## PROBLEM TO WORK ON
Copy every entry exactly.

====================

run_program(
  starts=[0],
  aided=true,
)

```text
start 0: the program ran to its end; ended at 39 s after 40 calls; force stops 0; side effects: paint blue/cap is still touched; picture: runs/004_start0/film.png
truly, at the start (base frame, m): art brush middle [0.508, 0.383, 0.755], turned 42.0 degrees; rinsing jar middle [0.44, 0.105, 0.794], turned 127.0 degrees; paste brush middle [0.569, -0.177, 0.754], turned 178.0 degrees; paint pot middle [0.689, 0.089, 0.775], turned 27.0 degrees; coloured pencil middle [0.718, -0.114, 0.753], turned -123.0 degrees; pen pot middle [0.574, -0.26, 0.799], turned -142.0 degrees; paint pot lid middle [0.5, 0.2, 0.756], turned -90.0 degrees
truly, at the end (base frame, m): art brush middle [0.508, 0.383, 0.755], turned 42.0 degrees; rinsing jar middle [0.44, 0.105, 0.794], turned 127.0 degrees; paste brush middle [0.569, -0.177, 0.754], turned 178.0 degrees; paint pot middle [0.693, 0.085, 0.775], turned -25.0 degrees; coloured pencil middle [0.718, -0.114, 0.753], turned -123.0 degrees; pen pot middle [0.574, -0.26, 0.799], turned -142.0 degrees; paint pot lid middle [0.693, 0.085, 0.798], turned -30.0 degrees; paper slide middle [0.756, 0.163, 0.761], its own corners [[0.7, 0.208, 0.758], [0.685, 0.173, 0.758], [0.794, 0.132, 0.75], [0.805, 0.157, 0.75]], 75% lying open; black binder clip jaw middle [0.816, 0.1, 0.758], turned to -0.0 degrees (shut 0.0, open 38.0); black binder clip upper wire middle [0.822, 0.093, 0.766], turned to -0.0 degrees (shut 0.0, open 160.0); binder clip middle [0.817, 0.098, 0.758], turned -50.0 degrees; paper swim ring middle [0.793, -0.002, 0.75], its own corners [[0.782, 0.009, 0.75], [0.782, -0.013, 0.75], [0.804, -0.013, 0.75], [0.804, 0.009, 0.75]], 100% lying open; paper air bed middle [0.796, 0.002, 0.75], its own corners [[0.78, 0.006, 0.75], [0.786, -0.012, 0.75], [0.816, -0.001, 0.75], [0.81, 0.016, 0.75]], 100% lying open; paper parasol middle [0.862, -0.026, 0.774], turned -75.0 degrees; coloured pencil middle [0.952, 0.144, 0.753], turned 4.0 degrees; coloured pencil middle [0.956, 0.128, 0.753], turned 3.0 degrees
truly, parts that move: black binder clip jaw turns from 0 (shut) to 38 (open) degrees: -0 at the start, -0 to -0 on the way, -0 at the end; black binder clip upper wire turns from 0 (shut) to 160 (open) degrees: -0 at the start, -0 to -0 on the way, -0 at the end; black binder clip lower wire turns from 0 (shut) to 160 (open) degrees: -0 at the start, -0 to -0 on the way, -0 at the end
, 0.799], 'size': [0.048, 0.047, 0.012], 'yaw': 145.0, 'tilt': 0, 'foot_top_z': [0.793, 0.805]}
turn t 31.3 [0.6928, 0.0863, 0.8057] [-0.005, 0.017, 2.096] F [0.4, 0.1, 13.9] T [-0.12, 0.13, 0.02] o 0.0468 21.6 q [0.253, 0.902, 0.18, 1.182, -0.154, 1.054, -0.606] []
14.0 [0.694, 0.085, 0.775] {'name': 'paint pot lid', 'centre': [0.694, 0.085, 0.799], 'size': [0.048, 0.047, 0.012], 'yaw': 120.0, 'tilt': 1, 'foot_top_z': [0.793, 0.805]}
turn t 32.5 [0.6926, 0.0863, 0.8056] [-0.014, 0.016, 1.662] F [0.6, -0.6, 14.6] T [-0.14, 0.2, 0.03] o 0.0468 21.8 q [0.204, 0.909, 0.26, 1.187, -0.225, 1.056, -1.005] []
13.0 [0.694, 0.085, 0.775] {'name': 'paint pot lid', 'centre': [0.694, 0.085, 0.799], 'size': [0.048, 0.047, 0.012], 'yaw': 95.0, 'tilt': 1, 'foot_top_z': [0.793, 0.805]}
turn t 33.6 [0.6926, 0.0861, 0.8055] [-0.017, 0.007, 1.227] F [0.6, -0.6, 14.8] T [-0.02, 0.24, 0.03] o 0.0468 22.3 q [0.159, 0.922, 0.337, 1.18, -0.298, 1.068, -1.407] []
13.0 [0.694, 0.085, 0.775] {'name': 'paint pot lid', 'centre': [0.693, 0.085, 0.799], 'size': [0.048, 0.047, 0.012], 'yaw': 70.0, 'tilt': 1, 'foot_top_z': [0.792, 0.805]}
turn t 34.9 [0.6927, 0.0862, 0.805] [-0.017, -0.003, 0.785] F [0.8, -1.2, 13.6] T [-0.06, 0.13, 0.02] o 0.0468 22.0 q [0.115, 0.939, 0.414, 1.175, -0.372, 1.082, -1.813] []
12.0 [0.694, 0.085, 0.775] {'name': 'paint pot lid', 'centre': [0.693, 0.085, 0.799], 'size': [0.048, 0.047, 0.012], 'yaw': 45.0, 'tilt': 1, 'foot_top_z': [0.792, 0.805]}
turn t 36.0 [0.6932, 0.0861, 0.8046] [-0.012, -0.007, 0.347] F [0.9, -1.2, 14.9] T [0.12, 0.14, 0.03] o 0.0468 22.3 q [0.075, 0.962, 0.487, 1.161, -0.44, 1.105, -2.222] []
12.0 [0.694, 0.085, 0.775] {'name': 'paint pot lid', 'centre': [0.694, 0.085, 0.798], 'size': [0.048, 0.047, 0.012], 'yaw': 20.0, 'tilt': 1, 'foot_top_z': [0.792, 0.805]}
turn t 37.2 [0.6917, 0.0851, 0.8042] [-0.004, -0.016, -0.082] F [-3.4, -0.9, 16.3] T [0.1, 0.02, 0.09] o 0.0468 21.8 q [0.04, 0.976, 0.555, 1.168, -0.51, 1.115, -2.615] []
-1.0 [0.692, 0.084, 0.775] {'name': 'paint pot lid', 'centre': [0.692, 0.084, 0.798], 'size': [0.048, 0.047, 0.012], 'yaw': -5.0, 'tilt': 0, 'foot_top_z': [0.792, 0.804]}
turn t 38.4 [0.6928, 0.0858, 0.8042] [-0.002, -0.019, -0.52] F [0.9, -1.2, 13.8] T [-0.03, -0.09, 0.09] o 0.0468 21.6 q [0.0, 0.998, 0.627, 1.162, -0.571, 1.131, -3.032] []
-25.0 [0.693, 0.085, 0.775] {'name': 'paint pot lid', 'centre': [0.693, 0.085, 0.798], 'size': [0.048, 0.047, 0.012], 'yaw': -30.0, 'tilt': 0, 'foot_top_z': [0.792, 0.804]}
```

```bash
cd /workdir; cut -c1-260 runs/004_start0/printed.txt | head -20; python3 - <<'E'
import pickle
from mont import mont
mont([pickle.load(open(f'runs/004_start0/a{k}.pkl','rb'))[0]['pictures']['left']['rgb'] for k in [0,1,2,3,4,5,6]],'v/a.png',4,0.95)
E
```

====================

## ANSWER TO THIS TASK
run_program(
  starts=[0],
  aided=true,
)

```text
start 0: the program ran to its end; ended at 39 s after 40 calls; force stops 0; side effects: paint blue/cap is still touched; picture: runs/004_start0/film.png
truly, at the start (base frame, m): art brush middle [0.508, 0.383, 0.755], turned 42.0 degrees; rinsing jar middle [0.44, 0.105, 0.794], turned 127.0 degrees; paste brush middle [0.569, -0.177, 0.754], turned 178.0 degrees; paint pot middle [0.689, 0.089, 0.775], turned 27.0 degrees; coloured pencil middle [0.718, -0.114, 0.753], turned -123.0 degrees; pen pot middle [0.574, -0.26, 0.799], turned -142.0 degrees; paint pot lid middle [0.5, 0.2, 0.756], turned -90.0 degrees
truly, at the end (base frame, m): art brush middle [0.508, 0.383, 0.755], turned 42.0 degrees; rinsing jar middle [0.44, 0.105, 0.794], turned 127.0 degrees; paste brush middle [0.569, -0.177, 0.754], turned 178.0 degrees; paint pot middle [0.693, 0.085, 0.775], turned -25.0 degrees; coloured pencil middle [0.718, -0.114, 0.753], turned -123.0 degrees; pen pot middle [0.574, -0.26, 0.799], turned -142.0 degrees; paint pot lid middle [0.693, 0.085, 0.798], turned -30.0 degrees; paper slide middle [0.756, 0.163, 0.761], its own corners [[0.7, 0.208, 0.758], [0.685, 0.173, 0.758], [0.794, 0.132, 0.75], [0.805, 0.157, 0.75]], 75% lying open; black binder clip jaw middle [0.816, 0.1, 0.758], turned to -0.0 degrees (shut 0.0, open 38.0); black binder clip upper wire middle [0.822, 0.093, 0.766], turned to -0.0 degrees (shut 0.0, open 160.0); binder clip middle [0.817, 0.098, 0.758], turned -50.0 degrees; paper swim ring middle [0.793, -0.002, 0.75], its own corners [[0.782, 0.009, 0.75], [0.782, -0.013, 0.75], [0.804, -0.013, 0.75], [0.804, 0.009, 0.75]], 100% lying open; paper air bed middle [0.796, 0.002, 0.75], its own corners [[0.78, 0.006, 0.75], [0.786, -0.012, 0.75], [0.816, -0.001, 0.75], [0.81, 0.016, 0.75]], 100% lying open; paper parasol middle [0.862, -0.026, 0.774], turned -75.0 degrees; coloured pencil middle [0.952, 0.144, 0.753], turned 4.0 degrees; coloured pencil middle [0.956, 0.128, 0.753], turned 3.0 degrees
truly, parts that move: black binder clip jaw turns from 0 (shut) to 38 (open) degrees: -0 at the start, -0 to -0 on the way, -0 at the end; black binder clip upper wire turns from 0 (shut) to 160 (open) degrees: -0 at the start, -0 to -0 on the way, -0 at the end; black binder clip lower wire turns from 0 (shut) to 160 (open) degrees: -0 at the start, -0 to -0 on the way, -0 at the end
, 0.799], 'size': [0.048, 0.047, 0.012], 'yaw': 145.0, 'tilt': 0, 'foot_top_z': [0.793, 0.805]}
turn t 31.3 [0.6928, 0.0863, 0.8057] [-0.005, 0.017, 2.096] F [0.4, 0.1, 13.9] T [-0.12, 0.13, 0.02] o 0.0468 21.6 q [0.253, 0.902, 0.18, 1.182, -0.154, 1.054, -0.606] []
14.0 [0.694, 0.085, 0.775] {'name': 'paint pot lid', 'centre': [0.694, 0.085, 0.799], 'size': [0.048, 0.047, 0.012], 'yaw': 120.0, 'tilt': 1, 'foot_top_z': [0.793, 0.805]}
turn t 32.5 [0.6926, 0.0863, 0.8056] [-0.014, 0.016, 1.662] F [0.6, -0.6, 14.6] T [-0.14, 0.2, 0.03] o 0.0468 21.8 q [0.204, 0.909, 0.26, 1.187, -0.225, 1.056, -1.005] []
13.0 [0.694, 0.085, 0.775] {'name': 'paint pot lid', 'centre': [0.694, 0.085, 0.799], 'size': [0.048, 0.047, 0.012], 'yaw': 95.0, 'tilt': 1, 'foot_top_z': [0.793, 0.805]}
turn t 33.6 [0.6926, 0.0861, 0.8055] [-0.017, 0.007, 1.227] F [0.6, -0.6, 14.8] T [-0.02, 0.24, 0.03] o 0.0468 22.3 q [0.159, 0.922, 0.337, 1.18, -0.298, 1.068, -1.407] []
13.0 [0.694, 0.085, 0.775] {'name': 'paint pot lid', 'centre': [0.693, 0.085, 0.799], 'size': [0.048, 0.047, 0.012], 'yaw': 70.0, 'tilt': 1, 'foot_top_z': [0.792, 0.805]}
turn t 34.9 [0.6927, 0.0862, 0.805] [-0.017, -0.003, 0.785] F [0.8, -1.2, 13.6] T [-0.06, 0.13, 0.02] o 0.0468 22.0 q [0.115, 0.939, 0.414, 1.175, -0.372, 1.082, -1.813] []
12.0 [0.694, 0.085, 0.775] {'name': 'paint pot lid', 'centre': [0.693, 0.085, 0.799], 'size': [0.048, 0.047, 0.012], 'yaw': 45.0, 'tilt': 1, 'foot_top_z': [0.792, 0.805]}
turn t 36.0 [0.6932, 0.0861, 0.8046] [-0.012, -0.007, 0.347] F [0.9, -1.2, 14.9] T [0.12, 0.14, 0.03] o 0.0468 22.3 q [0.075, 0.962, 0.487, 1.161, -0.44, 1.105, -2.222] []
12.0 [0.694, 0.085, 0.775] {'name': 'paint pot lid', 'centre': [0.694, 0.085, 0.798], 'size': [0.048, 0.047, 0.012], 'yaw': 20.0, 'tilt': 1, 'foot_top_z': [0.792, 0.805]}
turn t 37.2 [0.6917, 0.0851, 0.8042] [-0.004, -0.016, -0.082] F [-3.4, -0.9, 16.3] T [0.1, 0.02, 0.09] o 0.0468 21.8 q [0.04, 0.976, 0.555, 1.168, -0.51, 1.115, -2.615] []
-1.0 [0.692, 0.084, 0.775] {'name': 'paint pot lid', 'centre': [0.692, 0.084, 0.798], 'size': [0.048, 0.047, 0.012], 'yaw': -5.0, 'tilt': 0, 'foot_top_z': [0.792, 0.804]}
turn t 38.4 [0.6928, 0.0858, 0.8042] [-0.002, -0.019, -0.52] F [0.9, -1.2, 13.8] T [-0.03, -0.09, 0.09] o 0.0468 21.6 q [0.0, 0.998, 0.627, 1.162, -0.571, 1.131, -3.032] []
-25.0 [0.693, 0.085, 0.775] {'name': 'paint pot lid', 'centre': [0.693, 0.085, 0.798], 'size': [0.048, 0.047, 0.012], 'yaw': -30.0, 'tilt': 0, 'foot_top_z': [0.792, 0.804]}
```

```bash
cd /workdir; cut -c1-260 runs/004_start0/printed.txt | head -20; python3 - <<'E'
import pickle
from mont import mont
mont([pickle.load(open(f'runs/004_start0/a{k}.pkl','rb'))[0]['pictures']['left']['rgb'] for k in [0,1,2,3,4,5,6]],'v/a.png',4,0.95)
E
```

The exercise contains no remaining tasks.